Różne pozycje, ten sam niepokój
Villarreal kieruje ambicja i wymagania zarządu, natomiast Valencii pozostaje wsparcie Mestalla oraz desperacja, by nie wpaść w strefę spadkową. Carlos Corberán i jego piłkarze przystępują do meczu z zaledwie dwoma punktami przewagi nad zagrożonymi, po zwycięstwie Realu Sociedad nad Sevillą (2:1).
Dla Marcelino Garcíi Torala, trenera, którego projekt sukcesu w Valencii zniszczył Lim w 2019 roku, dzisiejszy cel jest jasny – zakończyć pierwszy kwartał sezonu w strefie Ligi Mistrzów.
Cztery mecze bez zwycięstwa po obu stronach
Obie drużyny nie wygrały od czterech spotkań, choć poziom przeciwników był zupełnie różny. Villarreal mierzył się z Manchesterem City i Juventusem w Lidze Mistrzów, przegrał z Realem Madryt na Bernabéu i zremisował z Betisem.
Bilans ligowy: 7 punktów z ostatnich 12 – znacznie lepszy niż 2 punkty Valencii, która od remisu z Espanyolem (2:2) notuje rozczarowujące wyniki: por. z Oviedo (1:2), Girona (1:2) i remis z Alavésem (0:0).
W Vitorii Valencia utrzymała czyste konto, co może być początkiem poprawy, lecz przed nią trudny maraton: Villarreal, Real Madryt i Betis. Mimo gwizdów po porażce z Oviedo, Mestalla znów ma być kluczem – stadion pełen pasji, który potrafi dodać drużynie energii. Curva Nord zapowiedziała gorące powitanie, by wesprzeć zawodników w walce o odzyskanie tożsamości i charakteru, którego domaga się trener.

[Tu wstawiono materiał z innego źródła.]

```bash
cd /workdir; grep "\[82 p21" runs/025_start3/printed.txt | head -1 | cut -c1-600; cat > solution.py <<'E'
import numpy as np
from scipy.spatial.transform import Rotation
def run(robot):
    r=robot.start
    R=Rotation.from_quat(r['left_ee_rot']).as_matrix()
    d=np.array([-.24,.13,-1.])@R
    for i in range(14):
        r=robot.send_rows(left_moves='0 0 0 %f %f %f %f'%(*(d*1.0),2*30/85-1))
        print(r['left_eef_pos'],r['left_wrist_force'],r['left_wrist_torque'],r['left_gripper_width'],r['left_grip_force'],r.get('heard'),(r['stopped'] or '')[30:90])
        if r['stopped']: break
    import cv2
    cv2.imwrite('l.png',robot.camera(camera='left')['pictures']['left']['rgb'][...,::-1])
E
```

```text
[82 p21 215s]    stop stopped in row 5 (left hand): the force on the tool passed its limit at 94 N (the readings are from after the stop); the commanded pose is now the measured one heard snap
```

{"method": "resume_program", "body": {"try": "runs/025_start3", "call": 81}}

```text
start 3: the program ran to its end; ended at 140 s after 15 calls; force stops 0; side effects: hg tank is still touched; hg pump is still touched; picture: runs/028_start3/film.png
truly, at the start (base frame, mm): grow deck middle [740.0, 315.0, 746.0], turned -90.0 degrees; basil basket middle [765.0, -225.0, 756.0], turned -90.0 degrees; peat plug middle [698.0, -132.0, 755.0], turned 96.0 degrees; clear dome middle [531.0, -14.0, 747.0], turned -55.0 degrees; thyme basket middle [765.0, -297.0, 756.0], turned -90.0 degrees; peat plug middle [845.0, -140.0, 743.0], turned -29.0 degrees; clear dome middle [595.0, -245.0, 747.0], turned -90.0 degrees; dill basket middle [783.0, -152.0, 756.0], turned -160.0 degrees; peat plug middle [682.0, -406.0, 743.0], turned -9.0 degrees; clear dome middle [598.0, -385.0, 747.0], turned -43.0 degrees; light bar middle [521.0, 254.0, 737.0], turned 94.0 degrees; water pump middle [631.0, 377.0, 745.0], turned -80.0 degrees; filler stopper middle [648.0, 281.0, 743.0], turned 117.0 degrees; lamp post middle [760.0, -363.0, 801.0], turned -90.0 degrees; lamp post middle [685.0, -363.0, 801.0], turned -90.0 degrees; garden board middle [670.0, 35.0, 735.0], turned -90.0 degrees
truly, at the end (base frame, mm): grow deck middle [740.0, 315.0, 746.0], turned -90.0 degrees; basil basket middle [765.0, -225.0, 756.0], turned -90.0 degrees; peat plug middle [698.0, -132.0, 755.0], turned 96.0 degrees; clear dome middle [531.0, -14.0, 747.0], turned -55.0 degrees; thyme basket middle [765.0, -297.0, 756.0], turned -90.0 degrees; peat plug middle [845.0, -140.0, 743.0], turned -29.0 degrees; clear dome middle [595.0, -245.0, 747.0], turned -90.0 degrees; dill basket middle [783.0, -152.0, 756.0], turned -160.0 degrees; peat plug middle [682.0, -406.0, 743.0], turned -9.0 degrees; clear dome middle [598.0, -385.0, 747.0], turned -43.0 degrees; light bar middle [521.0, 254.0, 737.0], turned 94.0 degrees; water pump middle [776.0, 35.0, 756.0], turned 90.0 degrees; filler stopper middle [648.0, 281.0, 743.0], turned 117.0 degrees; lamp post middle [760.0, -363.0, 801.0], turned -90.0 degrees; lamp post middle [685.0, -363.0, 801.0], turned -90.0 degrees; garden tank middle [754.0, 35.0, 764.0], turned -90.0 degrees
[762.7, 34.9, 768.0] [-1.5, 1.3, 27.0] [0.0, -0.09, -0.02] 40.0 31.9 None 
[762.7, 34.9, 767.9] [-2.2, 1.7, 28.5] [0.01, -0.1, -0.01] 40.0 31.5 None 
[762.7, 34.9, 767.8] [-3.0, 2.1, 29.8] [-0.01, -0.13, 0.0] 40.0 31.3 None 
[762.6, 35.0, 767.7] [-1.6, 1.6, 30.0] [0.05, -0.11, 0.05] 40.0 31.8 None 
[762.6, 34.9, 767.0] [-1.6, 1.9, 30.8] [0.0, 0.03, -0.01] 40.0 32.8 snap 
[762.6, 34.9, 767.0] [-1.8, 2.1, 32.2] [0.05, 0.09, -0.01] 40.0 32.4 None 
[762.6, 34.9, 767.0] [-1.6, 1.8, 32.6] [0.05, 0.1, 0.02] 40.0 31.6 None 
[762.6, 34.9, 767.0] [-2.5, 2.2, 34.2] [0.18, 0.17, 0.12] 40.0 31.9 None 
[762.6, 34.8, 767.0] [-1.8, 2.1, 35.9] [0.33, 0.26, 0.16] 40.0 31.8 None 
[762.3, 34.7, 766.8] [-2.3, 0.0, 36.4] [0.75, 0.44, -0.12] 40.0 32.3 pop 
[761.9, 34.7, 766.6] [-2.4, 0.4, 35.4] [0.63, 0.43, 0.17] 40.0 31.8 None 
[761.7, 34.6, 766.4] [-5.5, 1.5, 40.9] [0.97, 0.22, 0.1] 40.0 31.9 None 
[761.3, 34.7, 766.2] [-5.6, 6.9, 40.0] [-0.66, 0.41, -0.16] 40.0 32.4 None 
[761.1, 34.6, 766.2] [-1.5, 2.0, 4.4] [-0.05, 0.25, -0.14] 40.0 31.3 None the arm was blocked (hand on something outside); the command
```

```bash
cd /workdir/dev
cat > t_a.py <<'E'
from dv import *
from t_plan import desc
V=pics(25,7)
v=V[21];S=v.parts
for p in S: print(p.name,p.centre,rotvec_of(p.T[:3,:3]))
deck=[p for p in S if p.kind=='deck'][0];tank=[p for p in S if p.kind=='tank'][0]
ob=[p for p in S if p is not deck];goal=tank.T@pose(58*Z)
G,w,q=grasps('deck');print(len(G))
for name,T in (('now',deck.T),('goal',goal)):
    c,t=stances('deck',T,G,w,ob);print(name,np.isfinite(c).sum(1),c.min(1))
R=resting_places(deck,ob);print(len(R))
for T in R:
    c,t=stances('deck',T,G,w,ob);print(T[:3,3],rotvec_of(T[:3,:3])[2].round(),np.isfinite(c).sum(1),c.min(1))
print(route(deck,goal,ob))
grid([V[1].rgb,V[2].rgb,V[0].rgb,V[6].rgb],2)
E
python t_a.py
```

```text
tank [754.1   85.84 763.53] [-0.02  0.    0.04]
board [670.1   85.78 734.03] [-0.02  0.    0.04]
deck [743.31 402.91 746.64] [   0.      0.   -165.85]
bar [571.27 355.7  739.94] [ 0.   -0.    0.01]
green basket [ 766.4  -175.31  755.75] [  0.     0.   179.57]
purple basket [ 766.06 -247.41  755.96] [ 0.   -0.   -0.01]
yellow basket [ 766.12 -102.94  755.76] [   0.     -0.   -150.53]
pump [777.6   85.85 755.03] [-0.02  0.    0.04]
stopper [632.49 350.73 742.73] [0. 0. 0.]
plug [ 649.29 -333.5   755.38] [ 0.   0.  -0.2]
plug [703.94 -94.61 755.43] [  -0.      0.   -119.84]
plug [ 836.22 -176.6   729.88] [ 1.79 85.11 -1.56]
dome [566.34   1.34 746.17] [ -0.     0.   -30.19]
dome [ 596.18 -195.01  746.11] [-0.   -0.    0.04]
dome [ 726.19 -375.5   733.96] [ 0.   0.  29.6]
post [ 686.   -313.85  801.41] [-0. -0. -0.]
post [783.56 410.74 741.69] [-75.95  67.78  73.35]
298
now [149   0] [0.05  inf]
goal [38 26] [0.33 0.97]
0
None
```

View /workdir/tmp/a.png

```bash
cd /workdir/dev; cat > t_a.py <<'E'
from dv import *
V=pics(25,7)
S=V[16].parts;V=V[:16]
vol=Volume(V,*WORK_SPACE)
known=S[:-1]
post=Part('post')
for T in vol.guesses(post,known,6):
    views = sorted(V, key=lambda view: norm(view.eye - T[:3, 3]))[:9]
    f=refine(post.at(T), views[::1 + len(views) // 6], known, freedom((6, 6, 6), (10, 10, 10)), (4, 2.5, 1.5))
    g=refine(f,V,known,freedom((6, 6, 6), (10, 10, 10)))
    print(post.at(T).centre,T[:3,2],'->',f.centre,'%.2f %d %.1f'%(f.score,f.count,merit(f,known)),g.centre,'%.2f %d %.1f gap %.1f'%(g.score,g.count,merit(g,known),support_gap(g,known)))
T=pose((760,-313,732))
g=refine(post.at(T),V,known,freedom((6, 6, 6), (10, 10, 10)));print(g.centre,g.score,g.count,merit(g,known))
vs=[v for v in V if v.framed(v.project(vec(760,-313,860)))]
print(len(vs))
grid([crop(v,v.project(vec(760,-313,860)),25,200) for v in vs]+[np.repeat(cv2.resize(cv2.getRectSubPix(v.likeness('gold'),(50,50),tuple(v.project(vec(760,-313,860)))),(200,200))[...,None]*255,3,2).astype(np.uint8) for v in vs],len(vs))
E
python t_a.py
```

Mestalla – trzeci uczestnik derbów
Brak regularności i stabilności to główny problem Valencii, która wygrała tylko dwa mecze w tym sezonie – oba u siebie (z Getafe i Athletikiem).
Marcelino natomiast obawia się emocjonalnej siły kibiców zebranych na Mestalla, tego, że gospodarze mogą wykorzystać atmosferę i mocny początek, w którym Villarreal często traci rytm. Szczególną uwagę trener poświęca Arnautowi Danjumie, którego zna doskonale – a którego błysk geniuszu może odmienić przebieg spotkania.
Mestalla pozostaje miejscem przeklętym dla Villarreal – ostatnie zwycięstwo gości miało miejsce w 2017 roku, gdy Marcelino prowadził jeszcze Valencię. Od tamtej pory: pięć zwycięstw gospodarzy i dwa remisy.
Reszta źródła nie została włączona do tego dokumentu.